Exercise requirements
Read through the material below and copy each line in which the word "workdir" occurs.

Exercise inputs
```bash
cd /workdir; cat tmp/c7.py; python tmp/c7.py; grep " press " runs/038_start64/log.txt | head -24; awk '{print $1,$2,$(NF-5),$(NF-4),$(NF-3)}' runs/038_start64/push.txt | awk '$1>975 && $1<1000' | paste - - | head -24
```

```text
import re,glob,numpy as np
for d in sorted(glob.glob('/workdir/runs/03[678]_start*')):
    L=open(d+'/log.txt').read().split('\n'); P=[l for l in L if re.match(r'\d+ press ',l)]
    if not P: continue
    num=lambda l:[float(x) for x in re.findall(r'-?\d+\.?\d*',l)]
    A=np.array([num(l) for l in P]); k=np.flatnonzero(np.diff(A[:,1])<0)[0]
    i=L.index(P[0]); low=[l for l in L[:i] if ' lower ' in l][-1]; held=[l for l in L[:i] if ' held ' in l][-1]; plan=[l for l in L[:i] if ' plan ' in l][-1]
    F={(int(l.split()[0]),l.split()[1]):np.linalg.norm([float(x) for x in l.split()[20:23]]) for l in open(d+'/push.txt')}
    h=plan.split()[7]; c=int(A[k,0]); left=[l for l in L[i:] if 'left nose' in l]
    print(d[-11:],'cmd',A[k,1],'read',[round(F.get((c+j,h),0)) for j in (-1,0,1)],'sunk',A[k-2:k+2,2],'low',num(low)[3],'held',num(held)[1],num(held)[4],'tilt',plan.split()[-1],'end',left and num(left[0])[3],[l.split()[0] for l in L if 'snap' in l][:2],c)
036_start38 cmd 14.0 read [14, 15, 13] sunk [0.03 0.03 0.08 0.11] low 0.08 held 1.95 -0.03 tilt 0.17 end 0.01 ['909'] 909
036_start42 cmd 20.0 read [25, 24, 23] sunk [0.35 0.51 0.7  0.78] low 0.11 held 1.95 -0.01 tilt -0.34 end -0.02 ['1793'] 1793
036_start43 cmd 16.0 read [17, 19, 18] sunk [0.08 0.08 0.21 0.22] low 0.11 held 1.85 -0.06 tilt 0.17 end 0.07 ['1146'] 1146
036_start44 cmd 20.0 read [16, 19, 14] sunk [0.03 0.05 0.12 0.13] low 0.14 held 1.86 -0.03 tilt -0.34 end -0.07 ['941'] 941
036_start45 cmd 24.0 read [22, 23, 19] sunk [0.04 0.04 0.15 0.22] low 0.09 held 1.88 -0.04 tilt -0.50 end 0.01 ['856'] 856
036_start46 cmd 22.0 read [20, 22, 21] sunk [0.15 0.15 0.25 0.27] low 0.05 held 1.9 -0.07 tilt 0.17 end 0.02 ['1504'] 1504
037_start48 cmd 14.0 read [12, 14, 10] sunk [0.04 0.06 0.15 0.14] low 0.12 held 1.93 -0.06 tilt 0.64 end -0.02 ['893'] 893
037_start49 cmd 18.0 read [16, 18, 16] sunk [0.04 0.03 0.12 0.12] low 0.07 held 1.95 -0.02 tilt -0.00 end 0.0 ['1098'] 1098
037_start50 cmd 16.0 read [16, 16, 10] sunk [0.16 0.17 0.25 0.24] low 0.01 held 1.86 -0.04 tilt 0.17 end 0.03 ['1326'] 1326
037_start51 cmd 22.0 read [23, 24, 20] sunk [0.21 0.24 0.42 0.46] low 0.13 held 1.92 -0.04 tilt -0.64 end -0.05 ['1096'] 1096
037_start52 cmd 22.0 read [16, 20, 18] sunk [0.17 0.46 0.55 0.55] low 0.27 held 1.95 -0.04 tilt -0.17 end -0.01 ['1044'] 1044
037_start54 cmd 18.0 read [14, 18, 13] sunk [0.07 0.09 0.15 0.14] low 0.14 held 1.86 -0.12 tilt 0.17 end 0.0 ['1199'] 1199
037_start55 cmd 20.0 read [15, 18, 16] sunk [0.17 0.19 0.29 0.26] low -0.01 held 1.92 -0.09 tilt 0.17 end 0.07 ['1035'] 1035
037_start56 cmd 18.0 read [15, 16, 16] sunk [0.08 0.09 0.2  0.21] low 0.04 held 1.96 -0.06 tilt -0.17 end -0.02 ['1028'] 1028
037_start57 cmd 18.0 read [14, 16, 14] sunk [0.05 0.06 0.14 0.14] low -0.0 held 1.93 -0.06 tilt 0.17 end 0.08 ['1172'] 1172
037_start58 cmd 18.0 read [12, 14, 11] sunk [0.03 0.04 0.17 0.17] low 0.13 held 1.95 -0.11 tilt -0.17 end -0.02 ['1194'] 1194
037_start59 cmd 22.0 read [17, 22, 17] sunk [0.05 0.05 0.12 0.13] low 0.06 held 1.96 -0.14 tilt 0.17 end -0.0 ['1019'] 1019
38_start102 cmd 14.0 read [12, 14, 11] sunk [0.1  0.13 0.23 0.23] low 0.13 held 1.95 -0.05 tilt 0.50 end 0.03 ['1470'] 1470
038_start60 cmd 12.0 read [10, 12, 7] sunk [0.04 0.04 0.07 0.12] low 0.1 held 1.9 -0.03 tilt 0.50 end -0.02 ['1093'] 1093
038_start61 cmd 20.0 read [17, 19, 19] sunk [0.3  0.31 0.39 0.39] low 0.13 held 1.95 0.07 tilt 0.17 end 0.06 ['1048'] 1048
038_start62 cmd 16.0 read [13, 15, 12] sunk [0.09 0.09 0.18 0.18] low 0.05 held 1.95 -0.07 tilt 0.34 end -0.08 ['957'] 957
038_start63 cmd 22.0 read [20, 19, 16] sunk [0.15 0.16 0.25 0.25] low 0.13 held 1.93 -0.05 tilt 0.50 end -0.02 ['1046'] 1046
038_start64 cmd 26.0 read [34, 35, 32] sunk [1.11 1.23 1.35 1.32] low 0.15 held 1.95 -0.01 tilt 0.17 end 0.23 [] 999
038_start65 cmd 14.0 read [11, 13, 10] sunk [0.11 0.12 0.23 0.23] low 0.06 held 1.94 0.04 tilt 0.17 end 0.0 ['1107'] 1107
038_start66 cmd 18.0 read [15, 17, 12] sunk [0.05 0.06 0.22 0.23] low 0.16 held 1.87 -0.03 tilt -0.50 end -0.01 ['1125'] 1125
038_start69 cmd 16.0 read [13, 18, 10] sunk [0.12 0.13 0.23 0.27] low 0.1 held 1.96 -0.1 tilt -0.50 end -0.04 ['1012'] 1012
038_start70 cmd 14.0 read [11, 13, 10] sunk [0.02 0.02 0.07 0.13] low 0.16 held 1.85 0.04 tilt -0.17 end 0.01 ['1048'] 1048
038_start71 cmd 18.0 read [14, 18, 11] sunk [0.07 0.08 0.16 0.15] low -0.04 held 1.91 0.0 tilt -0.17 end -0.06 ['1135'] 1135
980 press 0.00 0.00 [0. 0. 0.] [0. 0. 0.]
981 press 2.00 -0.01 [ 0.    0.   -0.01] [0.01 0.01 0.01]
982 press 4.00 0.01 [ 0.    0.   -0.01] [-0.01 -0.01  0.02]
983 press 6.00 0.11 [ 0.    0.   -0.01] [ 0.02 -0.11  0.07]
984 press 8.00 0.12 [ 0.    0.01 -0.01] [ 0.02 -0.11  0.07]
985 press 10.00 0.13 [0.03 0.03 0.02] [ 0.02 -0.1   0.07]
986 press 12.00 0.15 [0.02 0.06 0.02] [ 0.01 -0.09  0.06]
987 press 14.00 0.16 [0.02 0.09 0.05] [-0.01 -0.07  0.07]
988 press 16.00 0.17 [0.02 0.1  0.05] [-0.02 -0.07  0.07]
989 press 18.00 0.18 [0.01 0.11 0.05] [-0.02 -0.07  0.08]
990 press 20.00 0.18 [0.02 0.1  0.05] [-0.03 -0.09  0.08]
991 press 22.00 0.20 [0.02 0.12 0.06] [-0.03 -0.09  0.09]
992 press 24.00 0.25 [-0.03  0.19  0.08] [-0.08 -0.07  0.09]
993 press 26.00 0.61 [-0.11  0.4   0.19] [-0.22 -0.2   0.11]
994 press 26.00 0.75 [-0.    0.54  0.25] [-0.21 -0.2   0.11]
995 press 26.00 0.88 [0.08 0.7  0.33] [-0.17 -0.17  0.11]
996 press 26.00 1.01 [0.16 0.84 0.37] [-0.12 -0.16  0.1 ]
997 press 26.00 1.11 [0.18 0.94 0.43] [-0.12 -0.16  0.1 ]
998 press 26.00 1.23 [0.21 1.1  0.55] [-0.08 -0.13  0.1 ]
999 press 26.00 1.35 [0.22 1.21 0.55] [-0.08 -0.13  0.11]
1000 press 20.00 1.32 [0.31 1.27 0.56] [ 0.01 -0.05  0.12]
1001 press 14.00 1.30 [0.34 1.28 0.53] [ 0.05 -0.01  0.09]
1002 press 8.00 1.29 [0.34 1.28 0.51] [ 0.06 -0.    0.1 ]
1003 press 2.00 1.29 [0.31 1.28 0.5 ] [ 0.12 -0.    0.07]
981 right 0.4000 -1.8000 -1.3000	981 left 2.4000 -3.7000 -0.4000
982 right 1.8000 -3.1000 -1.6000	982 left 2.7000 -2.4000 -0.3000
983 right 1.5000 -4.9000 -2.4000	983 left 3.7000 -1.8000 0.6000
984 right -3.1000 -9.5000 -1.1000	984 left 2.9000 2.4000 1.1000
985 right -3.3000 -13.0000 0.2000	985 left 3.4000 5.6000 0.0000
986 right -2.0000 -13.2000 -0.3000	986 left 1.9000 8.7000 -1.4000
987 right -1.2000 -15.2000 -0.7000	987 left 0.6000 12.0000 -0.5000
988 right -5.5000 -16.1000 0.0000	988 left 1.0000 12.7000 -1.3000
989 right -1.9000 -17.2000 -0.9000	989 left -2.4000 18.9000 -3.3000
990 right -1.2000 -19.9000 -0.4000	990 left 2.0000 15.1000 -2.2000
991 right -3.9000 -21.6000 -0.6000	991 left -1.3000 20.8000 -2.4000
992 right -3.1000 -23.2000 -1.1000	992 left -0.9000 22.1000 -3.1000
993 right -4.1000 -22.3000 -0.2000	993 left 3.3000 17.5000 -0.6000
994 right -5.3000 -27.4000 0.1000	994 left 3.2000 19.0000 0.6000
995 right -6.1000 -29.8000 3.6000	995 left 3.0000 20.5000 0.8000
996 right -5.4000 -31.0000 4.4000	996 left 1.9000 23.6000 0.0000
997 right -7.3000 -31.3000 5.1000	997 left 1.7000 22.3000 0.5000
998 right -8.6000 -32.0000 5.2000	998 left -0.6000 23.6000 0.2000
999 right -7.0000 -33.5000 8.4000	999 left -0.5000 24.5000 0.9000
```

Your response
cd /workdir; cat tmp/c7.py; python tmp/c7.py; grep " press " runs/038_start64/log.txt | head -24; awk '{print $1,$2,$(NF-5),$(NF-4),$(NF-3)}' runs/038_start64/push.txt | awk '$1>975 && $1<1000' | paste - - | head -24
for d in sorted(glob.glob('/workdir/runs/03[678]_start*')):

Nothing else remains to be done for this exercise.